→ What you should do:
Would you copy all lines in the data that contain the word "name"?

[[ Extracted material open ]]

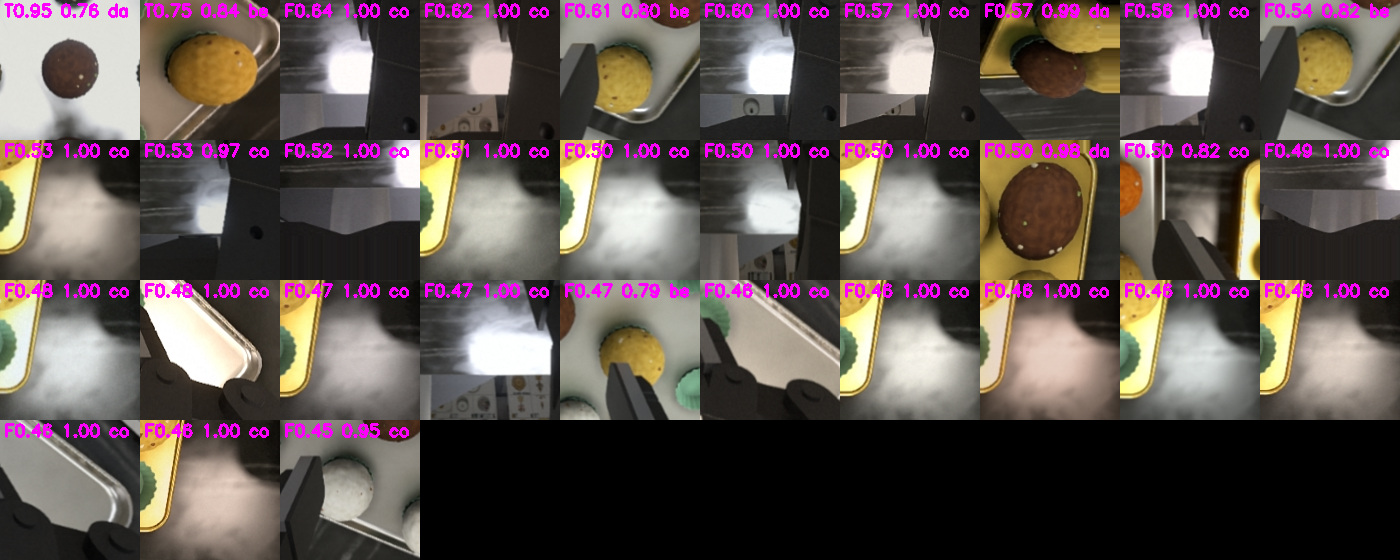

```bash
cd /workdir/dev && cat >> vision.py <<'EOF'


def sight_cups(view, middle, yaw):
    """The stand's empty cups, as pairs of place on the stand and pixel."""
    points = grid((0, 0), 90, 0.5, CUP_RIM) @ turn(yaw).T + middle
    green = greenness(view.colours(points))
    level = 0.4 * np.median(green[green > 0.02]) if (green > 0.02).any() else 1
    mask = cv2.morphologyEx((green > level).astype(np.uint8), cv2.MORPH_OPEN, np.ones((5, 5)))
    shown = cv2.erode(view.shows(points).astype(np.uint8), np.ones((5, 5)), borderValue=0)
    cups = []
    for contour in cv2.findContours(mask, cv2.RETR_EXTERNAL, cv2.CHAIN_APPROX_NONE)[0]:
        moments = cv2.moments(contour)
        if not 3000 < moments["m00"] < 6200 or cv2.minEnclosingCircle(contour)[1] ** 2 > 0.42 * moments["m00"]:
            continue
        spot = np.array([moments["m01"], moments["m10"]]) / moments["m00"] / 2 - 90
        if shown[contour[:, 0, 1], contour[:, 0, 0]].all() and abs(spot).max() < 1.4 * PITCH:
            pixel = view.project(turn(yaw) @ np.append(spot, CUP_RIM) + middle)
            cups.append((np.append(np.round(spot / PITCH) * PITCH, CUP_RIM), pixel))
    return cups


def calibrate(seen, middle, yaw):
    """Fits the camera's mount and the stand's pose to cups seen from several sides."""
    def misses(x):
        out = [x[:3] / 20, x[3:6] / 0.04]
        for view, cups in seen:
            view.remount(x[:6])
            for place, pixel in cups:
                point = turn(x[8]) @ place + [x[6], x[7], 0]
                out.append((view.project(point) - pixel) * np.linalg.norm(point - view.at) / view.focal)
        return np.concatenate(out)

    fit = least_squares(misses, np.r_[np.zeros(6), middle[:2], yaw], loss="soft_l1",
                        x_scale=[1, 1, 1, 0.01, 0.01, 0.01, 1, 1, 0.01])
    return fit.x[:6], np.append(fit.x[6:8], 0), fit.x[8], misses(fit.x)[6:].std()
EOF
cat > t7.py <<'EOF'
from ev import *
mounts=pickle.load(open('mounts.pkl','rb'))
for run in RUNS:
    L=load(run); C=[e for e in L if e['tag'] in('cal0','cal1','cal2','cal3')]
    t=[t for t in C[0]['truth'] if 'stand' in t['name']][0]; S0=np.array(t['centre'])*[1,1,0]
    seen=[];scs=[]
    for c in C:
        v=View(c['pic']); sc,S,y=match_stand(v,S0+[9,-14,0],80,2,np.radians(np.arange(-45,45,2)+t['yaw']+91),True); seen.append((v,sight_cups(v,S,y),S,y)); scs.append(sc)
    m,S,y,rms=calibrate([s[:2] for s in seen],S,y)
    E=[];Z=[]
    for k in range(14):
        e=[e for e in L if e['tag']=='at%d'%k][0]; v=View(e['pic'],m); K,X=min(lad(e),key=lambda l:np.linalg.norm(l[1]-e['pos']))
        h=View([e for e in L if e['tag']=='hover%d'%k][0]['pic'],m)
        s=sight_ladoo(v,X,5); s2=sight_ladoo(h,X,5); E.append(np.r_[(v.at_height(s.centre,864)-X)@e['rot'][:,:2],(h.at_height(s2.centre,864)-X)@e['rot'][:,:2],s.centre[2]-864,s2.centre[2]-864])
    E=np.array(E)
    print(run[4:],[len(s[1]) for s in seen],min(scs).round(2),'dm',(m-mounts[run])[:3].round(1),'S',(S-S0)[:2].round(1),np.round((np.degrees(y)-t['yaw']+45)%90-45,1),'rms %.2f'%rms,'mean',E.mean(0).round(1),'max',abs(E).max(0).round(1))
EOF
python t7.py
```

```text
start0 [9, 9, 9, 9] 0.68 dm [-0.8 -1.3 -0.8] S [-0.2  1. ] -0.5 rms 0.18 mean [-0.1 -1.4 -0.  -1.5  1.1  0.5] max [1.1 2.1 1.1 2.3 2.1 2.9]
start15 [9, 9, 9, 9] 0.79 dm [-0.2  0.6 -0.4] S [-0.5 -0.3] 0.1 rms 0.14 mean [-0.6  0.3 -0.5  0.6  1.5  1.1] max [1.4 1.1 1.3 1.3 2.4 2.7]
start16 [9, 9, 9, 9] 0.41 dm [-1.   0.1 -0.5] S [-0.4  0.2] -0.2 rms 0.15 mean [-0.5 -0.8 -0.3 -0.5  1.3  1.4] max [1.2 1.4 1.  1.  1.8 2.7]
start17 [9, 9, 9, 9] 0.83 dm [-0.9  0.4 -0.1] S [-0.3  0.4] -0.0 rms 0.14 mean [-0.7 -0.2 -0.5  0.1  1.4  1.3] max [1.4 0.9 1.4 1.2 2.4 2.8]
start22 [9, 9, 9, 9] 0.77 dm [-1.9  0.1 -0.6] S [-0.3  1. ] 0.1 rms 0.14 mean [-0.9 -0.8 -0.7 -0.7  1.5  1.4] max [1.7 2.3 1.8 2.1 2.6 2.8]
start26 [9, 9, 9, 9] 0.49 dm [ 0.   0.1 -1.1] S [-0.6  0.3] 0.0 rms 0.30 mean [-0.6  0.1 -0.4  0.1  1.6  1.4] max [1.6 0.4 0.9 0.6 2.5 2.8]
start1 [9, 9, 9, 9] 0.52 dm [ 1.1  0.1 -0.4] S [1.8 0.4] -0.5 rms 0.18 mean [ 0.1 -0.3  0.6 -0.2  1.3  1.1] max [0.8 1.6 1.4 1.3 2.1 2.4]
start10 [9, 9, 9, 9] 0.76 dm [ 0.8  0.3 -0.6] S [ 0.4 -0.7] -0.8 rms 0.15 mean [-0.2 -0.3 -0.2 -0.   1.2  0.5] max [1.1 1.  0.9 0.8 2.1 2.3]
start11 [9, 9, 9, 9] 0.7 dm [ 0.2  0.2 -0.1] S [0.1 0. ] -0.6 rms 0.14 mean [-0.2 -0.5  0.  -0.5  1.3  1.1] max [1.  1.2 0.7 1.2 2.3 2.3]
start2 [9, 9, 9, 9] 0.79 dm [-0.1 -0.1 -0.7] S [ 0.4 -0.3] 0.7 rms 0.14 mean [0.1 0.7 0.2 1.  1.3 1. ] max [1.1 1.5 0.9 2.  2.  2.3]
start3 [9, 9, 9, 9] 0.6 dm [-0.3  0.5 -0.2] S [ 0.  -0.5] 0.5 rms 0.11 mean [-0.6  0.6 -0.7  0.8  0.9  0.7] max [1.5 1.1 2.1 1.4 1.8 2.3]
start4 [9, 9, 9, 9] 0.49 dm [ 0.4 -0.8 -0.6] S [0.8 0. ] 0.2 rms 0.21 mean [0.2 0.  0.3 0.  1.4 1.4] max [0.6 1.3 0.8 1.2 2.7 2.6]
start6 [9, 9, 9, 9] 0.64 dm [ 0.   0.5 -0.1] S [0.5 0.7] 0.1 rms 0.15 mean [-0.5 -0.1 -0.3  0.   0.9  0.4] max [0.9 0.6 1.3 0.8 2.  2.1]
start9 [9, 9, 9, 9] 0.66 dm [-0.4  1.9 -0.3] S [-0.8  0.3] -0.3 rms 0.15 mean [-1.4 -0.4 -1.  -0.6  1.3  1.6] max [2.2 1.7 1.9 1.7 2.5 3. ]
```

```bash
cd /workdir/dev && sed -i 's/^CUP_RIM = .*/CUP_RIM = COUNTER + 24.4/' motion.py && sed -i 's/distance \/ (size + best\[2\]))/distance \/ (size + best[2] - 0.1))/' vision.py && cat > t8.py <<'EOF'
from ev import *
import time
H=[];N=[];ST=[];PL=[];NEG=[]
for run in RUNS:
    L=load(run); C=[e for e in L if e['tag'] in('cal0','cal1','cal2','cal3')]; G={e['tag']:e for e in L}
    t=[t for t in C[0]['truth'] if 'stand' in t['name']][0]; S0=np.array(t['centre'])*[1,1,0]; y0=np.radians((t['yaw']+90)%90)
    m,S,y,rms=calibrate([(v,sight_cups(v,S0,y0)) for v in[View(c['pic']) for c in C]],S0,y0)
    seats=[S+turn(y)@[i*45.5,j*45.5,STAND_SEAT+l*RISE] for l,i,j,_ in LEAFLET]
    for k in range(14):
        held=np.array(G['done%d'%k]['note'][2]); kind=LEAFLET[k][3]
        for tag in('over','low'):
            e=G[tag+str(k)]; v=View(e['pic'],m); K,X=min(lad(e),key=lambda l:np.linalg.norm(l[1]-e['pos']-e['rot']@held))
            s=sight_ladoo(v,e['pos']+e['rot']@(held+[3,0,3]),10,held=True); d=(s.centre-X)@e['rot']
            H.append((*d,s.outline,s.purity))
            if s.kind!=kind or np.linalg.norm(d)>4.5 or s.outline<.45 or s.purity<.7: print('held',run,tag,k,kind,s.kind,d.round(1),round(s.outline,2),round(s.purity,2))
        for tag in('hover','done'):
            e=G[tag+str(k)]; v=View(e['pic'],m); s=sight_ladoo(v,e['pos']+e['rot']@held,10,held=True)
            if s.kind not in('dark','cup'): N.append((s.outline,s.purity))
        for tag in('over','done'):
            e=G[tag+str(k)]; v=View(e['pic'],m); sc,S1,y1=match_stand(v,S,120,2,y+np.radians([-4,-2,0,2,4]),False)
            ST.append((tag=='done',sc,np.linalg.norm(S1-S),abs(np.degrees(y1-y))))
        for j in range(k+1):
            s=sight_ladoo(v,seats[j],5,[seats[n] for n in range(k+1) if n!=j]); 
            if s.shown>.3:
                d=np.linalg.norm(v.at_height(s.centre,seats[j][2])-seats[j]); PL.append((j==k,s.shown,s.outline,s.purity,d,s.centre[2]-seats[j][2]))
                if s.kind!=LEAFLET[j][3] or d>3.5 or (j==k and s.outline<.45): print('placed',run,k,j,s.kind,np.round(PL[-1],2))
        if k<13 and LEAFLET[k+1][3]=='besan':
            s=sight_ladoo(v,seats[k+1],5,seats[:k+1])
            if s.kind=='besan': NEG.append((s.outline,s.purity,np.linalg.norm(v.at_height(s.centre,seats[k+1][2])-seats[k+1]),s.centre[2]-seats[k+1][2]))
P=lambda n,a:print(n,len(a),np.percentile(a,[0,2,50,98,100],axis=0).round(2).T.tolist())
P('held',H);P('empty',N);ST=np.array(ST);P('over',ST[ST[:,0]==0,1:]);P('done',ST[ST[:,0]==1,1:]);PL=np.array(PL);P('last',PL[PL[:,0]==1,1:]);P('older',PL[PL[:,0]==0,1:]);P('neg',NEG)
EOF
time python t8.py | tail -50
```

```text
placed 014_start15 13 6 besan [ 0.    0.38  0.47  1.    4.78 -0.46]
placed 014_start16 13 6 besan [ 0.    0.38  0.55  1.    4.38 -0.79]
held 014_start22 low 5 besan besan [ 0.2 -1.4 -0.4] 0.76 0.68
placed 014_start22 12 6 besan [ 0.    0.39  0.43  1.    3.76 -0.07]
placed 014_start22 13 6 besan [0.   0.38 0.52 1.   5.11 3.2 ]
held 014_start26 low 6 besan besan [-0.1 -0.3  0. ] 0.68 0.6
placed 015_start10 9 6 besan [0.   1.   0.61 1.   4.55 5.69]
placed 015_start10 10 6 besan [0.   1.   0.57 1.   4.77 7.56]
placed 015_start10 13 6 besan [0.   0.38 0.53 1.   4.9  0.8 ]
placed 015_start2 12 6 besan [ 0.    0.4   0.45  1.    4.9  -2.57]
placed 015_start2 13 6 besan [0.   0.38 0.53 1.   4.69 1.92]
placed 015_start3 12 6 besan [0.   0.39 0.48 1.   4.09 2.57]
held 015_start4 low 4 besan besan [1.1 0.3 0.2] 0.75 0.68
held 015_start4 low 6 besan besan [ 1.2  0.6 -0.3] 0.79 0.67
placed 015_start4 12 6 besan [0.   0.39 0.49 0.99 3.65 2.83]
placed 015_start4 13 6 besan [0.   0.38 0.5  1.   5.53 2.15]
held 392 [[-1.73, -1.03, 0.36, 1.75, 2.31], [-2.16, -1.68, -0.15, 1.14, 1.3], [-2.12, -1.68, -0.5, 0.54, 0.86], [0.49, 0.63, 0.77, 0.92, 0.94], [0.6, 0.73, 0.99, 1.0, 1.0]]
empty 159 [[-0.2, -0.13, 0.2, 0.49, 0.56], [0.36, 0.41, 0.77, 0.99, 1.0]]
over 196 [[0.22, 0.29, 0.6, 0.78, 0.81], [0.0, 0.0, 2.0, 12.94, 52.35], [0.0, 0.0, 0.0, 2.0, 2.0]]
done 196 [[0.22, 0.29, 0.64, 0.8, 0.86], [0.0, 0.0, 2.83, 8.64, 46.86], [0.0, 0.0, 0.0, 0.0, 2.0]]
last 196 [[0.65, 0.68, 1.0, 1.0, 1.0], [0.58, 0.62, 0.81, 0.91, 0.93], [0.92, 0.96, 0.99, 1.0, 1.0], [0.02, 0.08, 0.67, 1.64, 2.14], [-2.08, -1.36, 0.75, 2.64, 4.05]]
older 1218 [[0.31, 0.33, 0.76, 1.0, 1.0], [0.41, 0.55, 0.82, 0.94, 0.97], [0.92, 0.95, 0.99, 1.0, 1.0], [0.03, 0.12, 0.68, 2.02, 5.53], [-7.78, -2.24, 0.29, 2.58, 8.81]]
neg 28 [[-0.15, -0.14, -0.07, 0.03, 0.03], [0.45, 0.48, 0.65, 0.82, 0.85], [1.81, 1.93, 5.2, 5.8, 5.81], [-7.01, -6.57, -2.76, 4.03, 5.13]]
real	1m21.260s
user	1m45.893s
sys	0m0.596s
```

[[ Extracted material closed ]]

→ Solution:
    t=[t for t in C[0]['truth'] if 'stand' in t['name']][0]; S0=np.array(t['centre'])*[1,1,0]
    t=[t for t in C[0]['truth'] if 'stand' in t['name']][0]; S0=np.array(t['centre'])*[1,1,0]; y0=np.radians((t['yaw']+90)%90)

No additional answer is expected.